Réfection du réseau routier local : Québec diminuera ses contributions
Publié le 14 août 2024 à 14:33, modifié le 14 août 2024 à 14:33
Par: Louis-Philippe Morin
Depuis quelques années, des municipalités, comme celle de Paspébiac, investissent massivement dans la rénovation de leur réseau routier local. Les nombreux projets de ce genre pourraient diminuer suite à une décision de Québec.
À Paspébiac, il y a rarement eu autant de nouvel asphalte. La rue Saint-Pie-X ou même la 3e avenue ont été refaites en partie ou en entier au cours des derniers mois.

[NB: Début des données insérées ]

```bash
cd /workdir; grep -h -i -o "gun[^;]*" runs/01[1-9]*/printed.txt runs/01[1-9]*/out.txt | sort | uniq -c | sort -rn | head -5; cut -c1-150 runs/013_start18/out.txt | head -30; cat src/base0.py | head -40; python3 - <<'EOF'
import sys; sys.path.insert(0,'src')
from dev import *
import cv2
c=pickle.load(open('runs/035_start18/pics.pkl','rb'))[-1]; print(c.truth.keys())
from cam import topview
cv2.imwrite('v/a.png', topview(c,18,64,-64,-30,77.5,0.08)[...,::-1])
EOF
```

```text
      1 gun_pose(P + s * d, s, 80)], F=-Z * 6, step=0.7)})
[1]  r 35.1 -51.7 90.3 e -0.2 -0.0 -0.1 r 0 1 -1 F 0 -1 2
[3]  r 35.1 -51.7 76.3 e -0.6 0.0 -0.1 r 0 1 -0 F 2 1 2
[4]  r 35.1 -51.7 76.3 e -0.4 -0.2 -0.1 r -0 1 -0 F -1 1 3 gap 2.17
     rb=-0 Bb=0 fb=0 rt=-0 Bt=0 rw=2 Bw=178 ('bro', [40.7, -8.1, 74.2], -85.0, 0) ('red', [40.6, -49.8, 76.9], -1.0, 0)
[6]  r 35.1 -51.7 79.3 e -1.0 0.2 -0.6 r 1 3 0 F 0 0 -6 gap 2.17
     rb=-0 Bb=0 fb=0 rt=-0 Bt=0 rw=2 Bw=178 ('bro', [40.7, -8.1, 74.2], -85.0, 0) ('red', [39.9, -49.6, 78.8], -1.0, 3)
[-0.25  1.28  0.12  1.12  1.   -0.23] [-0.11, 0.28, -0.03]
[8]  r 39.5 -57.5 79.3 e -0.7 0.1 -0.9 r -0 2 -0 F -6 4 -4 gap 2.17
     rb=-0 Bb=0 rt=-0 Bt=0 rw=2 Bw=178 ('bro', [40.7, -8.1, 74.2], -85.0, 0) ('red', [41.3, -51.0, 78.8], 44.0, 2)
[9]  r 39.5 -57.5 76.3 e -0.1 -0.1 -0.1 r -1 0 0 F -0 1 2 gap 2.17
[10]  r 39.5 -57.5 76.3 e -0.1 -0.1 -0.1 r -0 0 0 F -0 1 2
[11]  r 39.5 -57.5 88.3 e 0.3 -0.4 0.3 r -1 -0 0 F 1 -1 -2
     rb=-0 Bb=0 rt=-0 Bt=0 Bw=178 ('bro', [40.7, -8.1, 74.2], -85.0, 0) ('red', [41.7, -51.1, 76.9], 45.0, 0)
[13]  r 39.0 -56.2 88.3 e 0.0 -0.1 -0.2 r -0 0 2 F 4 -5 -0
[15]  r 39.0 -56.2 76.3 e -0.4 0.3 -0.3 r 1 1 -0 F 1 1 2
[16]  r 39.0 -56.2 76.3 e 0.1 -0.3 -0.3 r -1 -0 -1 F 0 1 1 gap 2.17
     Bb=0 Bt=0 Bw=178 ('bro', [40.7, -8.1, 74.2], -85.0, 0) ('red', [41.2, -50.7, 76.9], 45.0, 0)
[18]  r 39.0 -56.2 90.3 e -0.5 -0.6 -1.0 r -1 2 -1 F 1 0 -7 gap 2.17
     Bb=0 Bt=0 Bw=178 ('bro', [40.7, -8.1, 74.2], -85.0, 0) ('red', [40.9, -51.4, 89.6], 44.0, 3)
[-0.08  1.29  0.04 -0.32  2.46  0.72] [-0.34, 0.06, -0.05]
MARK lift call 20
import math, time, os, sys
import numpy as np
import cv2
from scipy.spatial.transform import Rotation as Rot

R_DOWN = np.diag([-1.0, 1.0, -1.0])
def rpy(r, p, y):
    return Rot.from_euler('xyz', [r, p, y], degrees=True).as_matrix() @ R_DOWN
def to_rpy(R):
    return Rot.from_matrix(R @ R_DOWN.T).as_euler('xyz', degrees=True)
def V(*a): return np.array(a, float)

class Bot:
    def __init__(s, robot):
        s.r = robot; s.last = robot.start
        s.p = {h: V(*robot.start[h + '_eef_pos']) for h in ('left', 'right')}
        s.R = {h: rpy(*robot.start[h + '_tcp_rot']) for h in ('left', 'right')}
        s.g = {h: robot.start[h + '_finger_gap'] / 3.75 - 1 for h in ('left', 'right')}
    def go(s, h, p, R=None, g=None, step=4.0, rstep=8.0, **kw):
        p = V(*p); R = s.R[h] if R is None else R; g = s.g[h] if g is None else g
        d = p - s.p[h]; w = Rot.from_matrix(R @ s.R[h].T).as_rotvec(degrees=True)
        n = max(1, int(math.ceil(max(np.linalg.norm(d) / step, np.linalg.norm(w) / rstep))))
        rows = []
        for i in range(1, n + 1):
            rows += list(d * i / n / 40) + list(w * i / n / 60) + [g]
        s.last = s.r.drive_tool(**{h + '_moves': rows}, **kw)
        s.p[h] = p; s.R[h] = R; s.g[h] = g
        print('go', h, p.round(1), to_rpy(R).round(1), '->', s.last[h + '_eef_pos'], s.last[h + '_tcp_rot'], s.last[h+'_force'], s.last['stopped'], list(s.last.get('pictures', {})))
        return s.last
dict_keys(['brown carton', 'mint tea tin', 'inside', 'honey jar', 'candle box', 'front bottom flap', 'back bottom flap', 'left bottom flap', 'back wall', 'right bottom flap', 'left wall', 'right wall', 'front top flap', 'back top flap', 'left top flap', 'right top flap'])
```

Et le travail ne s’arrêtera pas là, si on se fie aux élus.
« Ce sont plusieurs kilomètres de la surface de Paspébiac qui va être réaménagé en asphalte… et, bien entendu, avec l’aqueduc et l’égout. », dit Marc Loisel, maire de Paspébiac.
Bénéficiant de généreux programmes provinciaux, la municipalité de la Baie-des-Chaleurs a le goudron facile et entend profiter des prochaines années pour adoucir la bande de roulement des routes locales.
« On a essayé, bien entendu, de revitaliser, un peu, si on veut… depuis quelques années. On sentait qu’il y avait peut-être – je ne veux pas dire un relâchement – , mais peut-être une continuité qui n’avait pas été faite, au niveau de la réfection de route ou encore de réaménagement de structures. », précise le maire de Paspébiac.
Cependant, une mauvaise nouvelle guette non seulement Paspébiac, mais toutes les municipalités de la région qui rêvent de redonner du lustre à leur réseau routier : les programmes d’aide pour les chantiers routiers seront diminués, le Programme d’aide à l’entretien du réseau routier local, par exemple.
« Le plus gros changement, c’est qu’on passe d’un taux d’aide de 90 à 85%. C’est sûr que quand on parle d’un projet de plusieurs millions, c’est quand même 5% de plus. », nous dit le préfet de Bonaventure, Éric Dubé.
Une réalité qui pourrait mettre des projets sur la glace pour un certain temps…
« Si tu déposes ton projet et que tu n’es pas retenu, c’est certain que si tu n’as pas d’aide financière, les municipalités ne le font pas. On attend d’être retenu. On sait qu’il en sort à chaque année. », poursuit monsieur Dubé.
Même constat à la baisse pour le Programme de la taxe sur l’essence qui était redistribué, en partie, au Québec. On parle ici de 30% de moins pour des projets municipaux. Des révélations qui n’entament pas l’énergie d’élus régionaux.
« On avait vraiment besoin de reconditionner. Ça devrait se faire d’ici les semaines à venir. », sourit monsieur Loisel.
Dans les faits, par contre, une diminution de la participation de Québec aux travaux de réfection routière pourrait signifier, pour la région, un ralentissement des chantiers… voire même un report de ces derniers.